The Dummer court’s treatment of “common use” is somewhat unusual. The judges seemed to view the lack of a regulatory ban itself as evidence that a certain weapon is commonly used for lawful purposes in the relevant jurisdition. But there may well be many weapons that are not banned but also not commonly used. For example, just because a state does not ban the personal possession of a tank does not mean that tanks are commonly used for self-defense in that state. The Dummer court is clear that it is taking a deferential, or “cautionary,” approach to common use. Yet it still seems to place the burden of demonstrating common use on the defendant, and that should require more than simply showing that a minority of states do not ban brass knuckles—such as, for example, statistics about how many people actually own brass knuckles.[1] As with the Ninth Circuit’s earlier decision in Teter v. Lopez striking down Hawaii’s butterfly-knife ban, the court seems to equate the possibility that a weapon might be used for lawful self-defense purposes (as almost any weapon might be) with proof that it is.[2]
The decision here also highlights interesting issues that arise when gun laws are challenged under both the federal constitution and state constitutional analogues to the Second Amendment. First, while the court accepts with little analysis that the legal framework is the same for both the federal and state challenges, that isn’t always true—especially in states that specify a different test such as strict scrutiny for state constitutional challenges. And, even if a court takes the approach used in Dummer and applies the Bruen test across the board, it is not clear to me that the test operates the same way in the state and federal contexts. For example, Michigan’s state constitutional arms protection dates from 1835 and uses different language than the federal Second Amendment.
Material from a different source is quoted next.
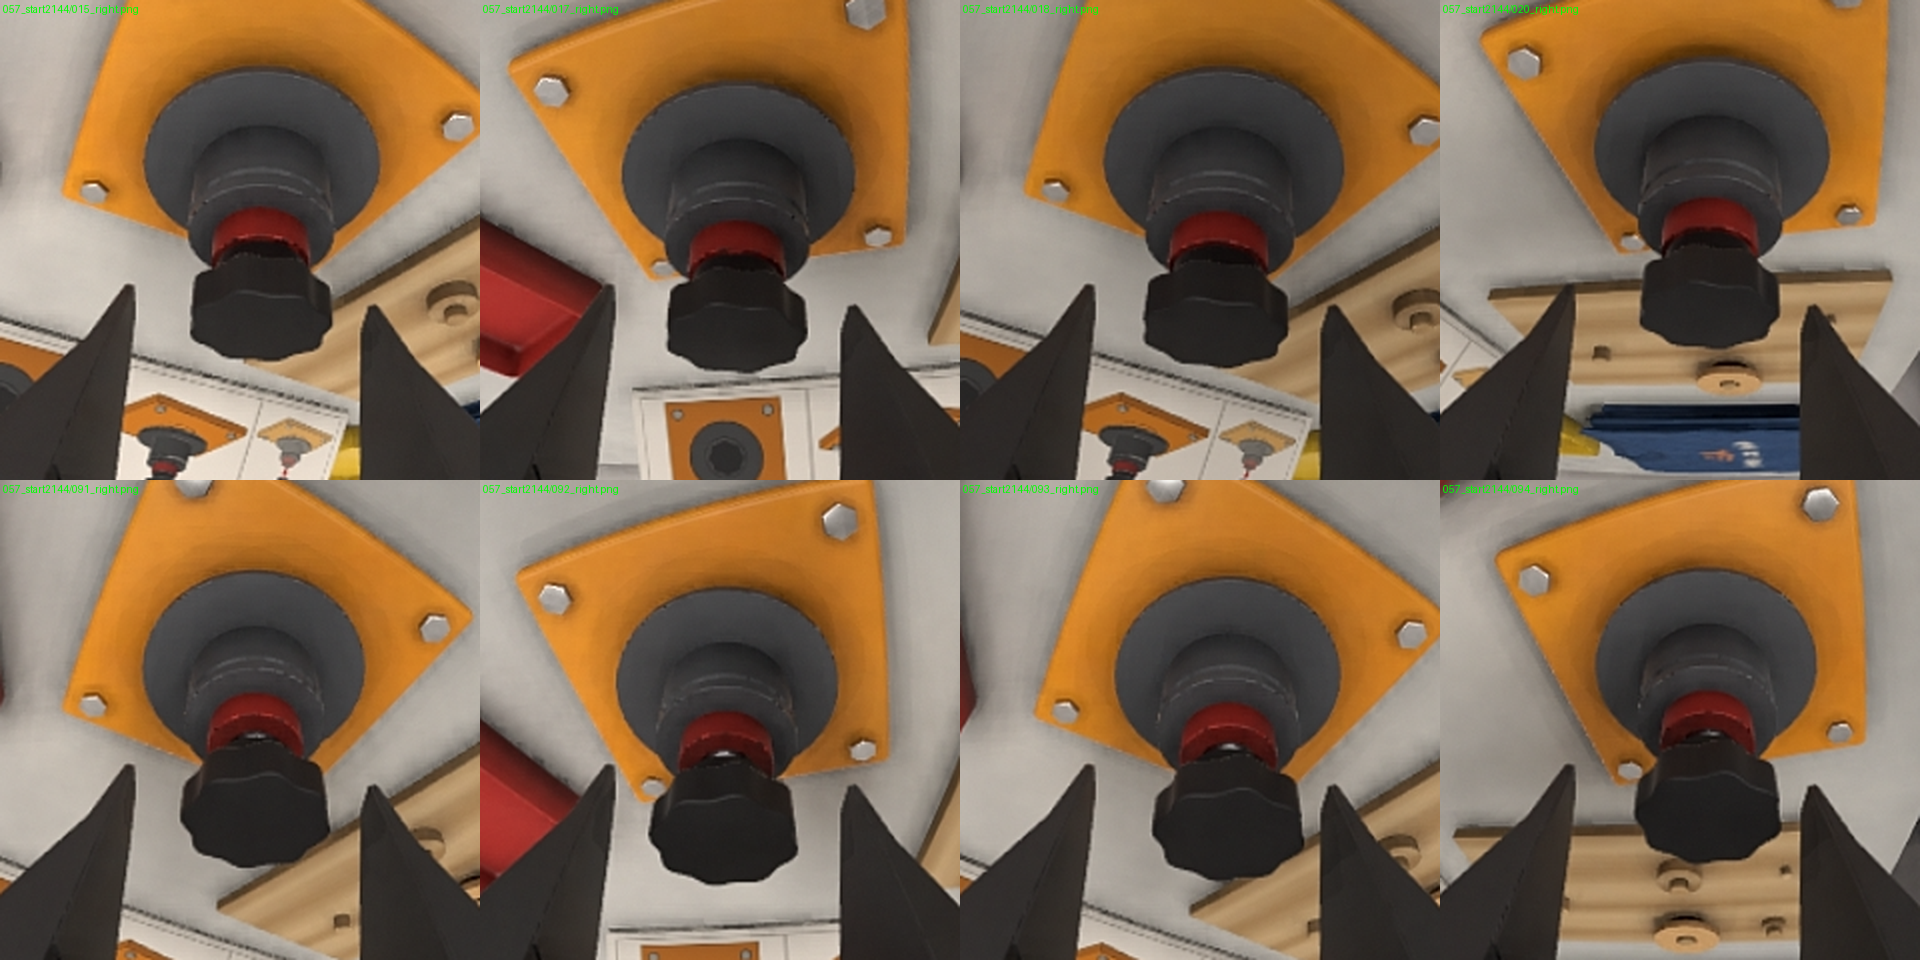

As I’ve addressed in other writing, the state constitutional challenge likely should only be informed by in-state historical evidence because other state regulatory traditions can’t shed light on the original intended meaning and scope of the Michigan constitution. Thus, the court here should have focused on Michigan’s own 1887 concealed-carry ban and how brass knuckles were treated in the state between 1835 and 1887. At the least, this is an area where Bruen introduces new complexity to what might otherwise be a more straightforward instance of constitutional lock-stepping.
[1] Even the Alito/Thomas concurrence in Caetano treated evidence that only seven states ban stun guns as supplementary to the primary point that “hundreds of thousands of Tasers and stun guns have been sold to private citizens.”
[2] In Teter, the Ninth Circuit panel found, based on Hawaii’s concession “that butterfly knives may be used for self-defense” and their use in some Filipino martial arts, that the knives are commonly possessed for lawful purposes.